The silence is deafening.
Colt Crawford, a man who has been unable to keep his mouth shut since entering this company, he's now suddenly very, very quiet.
Shamed, yet again, by another loss to Saber. Just as Saber always falls in defeat to me, so too does Colt to Saber.
That pretty much sums up the current pecking order of the three of us to this day, no?
Which explains why nobody, not a single body, believes that next Sunday at Showdown, Colt Crawford is in with any kind of a chance to defeat Jamie Krenshaw. It's not on the cards. It's not even in the deck.

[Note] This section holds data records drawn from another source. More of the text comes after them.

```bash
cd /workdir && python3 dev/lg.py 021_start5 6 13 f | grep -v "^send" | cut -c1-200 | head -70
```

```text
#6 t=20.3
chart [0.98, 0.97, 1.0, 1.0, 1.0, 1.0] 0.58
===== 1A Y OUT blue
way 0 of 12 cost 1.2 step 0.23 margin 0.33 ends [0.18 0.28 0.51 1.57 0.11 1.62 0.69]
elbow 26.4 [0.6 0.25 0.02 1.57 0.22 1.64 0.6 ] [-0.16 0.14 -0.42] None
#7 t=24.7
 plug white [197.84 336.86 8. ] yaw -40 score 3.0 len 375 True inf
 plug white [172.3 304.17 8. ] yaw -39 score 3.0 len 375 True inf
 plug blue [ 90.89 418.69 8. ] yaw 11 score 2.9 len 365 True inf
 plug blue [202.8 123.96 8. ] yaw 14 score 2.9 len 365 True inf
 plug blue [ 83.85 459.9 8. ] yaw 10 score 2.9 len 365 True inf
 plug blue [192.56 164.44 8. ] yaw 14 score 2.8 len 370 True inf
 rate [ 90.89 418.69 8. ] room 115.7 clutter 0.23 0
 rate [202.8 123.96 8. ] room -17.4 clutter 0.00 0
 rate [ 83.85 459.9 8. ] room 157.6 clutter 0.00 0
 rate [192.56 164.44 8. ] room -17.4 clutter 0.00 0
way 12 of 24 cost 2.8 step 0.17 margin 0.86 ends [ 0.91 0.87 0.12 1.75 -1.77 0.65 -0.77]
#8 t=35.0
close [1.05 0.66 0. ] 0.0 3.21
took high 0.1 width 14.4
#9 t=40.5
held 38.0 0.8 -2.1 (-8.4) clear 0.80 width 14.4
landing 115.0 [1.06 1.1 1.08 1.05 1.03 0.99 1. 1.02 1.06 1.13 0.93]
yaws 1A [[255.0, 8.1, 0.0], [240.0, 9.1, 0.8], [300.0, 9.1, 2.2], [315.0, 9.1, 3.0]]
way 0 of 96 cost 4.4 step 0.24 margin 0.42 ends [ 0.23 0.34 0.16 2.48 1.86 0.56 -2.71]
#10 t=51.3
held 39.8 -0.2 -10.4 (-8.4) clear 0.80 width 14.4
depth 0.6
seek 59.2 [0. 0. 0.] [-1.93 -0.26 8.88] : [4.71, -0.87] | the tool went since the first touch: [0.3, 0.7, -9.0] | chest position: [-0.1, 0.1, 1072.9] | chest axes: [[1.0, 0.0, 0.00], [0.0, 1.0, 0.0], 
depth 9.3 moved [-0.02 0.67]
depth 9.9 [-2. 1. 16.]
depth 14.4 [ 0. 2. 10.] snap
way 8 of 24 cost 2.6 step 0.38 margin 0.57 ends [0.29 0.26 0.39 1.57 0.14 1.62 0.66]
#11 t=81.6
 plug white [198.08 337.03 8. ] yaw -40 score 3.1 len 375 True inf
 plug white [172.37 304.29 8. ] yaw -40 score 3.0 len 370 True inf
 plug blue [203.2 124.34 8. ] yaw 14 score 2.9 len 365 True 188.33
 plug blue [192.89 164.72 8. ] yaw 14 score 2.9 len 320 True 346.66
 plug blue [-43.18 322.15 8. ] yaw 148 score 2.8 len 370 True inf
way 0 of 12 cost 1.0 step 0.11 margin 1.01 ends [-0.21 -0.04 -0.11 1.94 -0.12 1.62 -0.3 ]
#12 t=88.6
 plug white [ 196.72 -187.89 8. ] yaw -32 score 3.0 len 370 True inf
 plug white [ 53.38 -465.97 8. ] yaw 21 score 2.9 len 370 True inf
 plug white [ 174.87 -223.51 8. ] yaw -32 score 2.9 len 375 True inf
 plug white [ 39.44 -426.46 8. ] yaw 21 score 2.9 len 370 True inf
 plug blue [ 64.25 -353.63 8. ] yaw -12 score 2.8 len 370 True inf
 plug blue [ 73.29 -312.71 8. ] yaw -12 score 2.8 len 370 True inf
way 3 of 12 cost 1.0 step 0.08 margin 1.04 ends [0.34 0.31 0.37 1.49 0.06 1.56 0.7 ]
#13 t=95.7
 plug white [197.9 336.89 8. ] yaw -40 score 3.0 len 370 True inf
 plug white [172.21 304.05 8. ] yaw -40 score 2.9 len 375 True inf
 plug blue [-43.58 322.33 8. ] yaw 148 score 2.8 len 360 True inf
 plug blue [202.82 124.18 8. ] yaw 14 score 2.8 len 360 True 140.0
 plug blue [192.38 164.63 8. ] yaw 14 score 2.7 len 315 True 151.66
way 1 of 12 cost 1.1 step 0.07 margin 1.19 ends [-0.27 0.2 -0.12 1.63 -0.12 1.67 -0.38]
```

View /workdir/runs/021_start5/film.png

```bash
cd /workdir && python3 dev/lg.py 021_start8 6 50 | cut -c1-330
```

And it seems Colt knows this. It seems that the walking wrestling tragedy in waiting, the one-man HGH silo, has finally seen himself for the grisly, pathetic failure he is. And we have Saber to thank for this, right?
Wrong.
As with every other good thing that takes place within this wretched company, the credit lies with me. See, for a while there, Colt Crawford was actually gaining some momentum. Sure, it was all due to his mentor Brian Clark affording him opportunities he didn't deserve but still, for a while, he made the most of those opportunities. He captured Tag Team Gold with Saber, he qualified for a World Title match at Devil's Dance. He was, some may say, on a roll.
And I stopped it all.
First, I took his Tag Team Title. Krunch and I marched into a Turmoil match and easily dispatched of everyone in sight and when it came down to us vs. Colt and Saber, we did what we've continued to do for the past four months. We won. We won the Tag Team Titles and we still hold them to this day. I like to think that loss took something out of Colt. Dented his pride, wounded his ego, clarified his self-delusion. Evidence points to this being the case because on the very next show, his brain exploded and he turned on Saber. He got himself disqualified and gave up on a chance at reclaiming his belt because, honestly, he knew he had no real shot at winning anyway.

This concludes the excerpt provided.